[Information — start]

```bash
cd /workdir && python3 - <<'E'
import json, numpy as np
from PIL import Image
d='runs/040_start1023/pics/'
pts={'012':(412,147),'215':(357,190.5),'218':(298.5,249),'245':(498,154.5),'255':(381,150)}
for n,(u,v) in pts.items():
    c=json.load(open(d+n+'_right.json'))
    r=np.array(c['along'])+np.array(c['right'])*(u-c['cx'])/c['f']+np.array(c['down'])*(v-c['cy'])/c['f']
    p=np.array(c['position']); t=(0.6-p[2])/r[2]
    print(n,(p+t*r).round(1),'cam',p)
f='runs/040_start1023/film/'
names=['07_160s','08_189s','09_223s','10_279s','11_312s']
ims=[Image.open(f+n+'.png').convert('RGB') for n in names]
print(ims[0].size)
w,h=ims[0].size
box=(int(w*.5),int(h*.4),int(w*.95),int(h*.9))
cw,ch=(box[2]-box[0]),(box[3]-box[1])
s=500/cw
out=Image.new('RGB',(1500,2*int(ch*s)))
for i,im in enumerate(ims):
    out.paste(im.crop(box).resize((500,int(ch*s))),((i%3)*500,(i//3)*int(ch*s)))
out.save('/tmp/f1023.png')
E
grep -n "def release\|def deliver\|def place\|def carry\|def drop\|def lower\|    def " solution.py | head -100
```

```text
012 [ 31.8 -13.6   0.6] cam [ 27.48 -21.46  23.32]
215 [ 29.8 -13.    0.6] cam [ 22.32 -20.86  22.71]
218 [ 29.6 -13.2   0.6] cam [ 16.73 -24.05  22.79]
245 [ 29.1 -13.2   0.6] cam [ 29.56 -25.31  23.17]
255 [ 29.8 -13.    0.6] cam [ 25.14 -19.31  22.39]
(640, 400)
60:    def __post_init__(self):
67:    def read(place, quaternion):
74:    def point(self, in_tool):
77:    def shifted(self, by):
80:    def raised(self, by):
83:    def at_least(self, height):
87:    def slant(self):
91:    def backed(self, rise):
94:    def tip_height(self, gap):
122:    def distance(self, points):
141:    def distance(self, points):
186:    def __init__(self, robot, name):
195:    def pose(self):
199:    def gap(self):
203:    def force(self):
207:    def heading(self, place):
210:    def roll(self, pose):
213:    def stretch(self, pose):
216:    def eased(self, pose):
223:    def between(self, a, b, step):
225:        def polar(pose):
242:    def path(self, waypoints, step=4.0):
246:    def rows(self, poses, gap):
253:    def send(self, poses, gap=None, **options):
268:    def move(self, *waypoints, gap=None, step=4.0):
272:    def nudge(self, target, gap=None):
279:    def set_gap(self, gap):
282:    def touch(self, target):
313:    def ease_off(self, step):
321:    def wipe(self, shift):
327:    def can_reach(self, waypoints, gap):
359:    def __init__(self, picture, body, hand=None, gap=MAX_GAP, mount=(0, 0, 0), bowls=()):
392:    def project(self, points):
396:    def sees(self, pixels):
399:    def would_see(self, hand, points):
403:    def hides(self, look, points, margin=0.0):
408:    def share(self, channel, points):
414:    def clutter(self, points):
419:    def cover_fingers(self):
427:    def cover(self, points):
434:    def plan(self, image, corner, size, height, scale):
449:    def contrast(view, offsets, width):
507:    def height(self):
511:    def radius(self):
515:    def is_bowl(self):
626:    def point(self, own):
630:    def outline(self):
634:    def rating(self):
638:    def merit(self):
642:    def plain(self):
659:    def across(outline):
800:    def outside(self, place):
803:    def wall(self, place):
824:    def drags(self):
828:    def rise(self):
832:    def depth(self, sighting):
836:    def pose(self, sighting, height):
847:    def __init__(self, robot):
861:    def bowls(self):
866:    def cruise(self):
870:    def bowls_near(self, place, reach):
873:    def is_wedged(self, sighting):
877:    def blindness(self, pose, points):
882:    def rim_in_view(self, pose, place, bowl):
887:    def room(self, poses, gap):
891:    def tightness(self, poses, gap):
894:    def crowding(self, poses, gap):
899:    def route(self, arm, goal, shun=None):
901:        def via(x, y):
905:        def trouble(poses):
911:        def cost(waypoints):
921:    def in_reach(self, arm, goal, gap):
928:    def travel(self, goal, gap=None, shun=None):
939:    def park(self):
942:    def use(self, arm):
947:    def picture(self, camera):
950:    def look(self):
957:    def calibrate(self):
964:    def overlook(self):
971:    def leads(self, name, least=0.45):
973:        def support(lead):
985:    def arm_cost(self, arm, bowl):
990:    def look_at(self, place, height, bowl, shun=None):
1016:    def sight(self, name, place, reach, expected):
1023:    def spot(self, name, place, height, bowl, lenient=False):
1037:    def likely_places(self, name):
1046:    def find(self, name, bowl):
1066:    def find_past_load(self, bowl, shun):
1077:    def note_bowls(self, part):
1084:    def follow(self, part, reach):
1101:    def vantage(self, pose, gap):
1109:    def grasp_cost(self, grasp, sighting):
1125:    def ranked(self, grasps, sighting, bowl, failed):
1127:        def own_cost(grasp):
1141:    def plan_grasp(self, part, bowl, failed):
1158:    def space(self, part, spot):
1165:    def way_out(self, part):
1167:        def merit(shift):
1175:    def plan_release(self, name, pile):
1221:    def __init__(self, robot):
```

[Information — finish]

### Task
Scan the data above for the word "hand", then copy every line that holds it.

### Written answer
359:    def __init__(self, picture, body, hand=None, gap=MAX_GAP, mount=(0, 0, 0), bowls=()):
399:    def would_see(self, hand, points):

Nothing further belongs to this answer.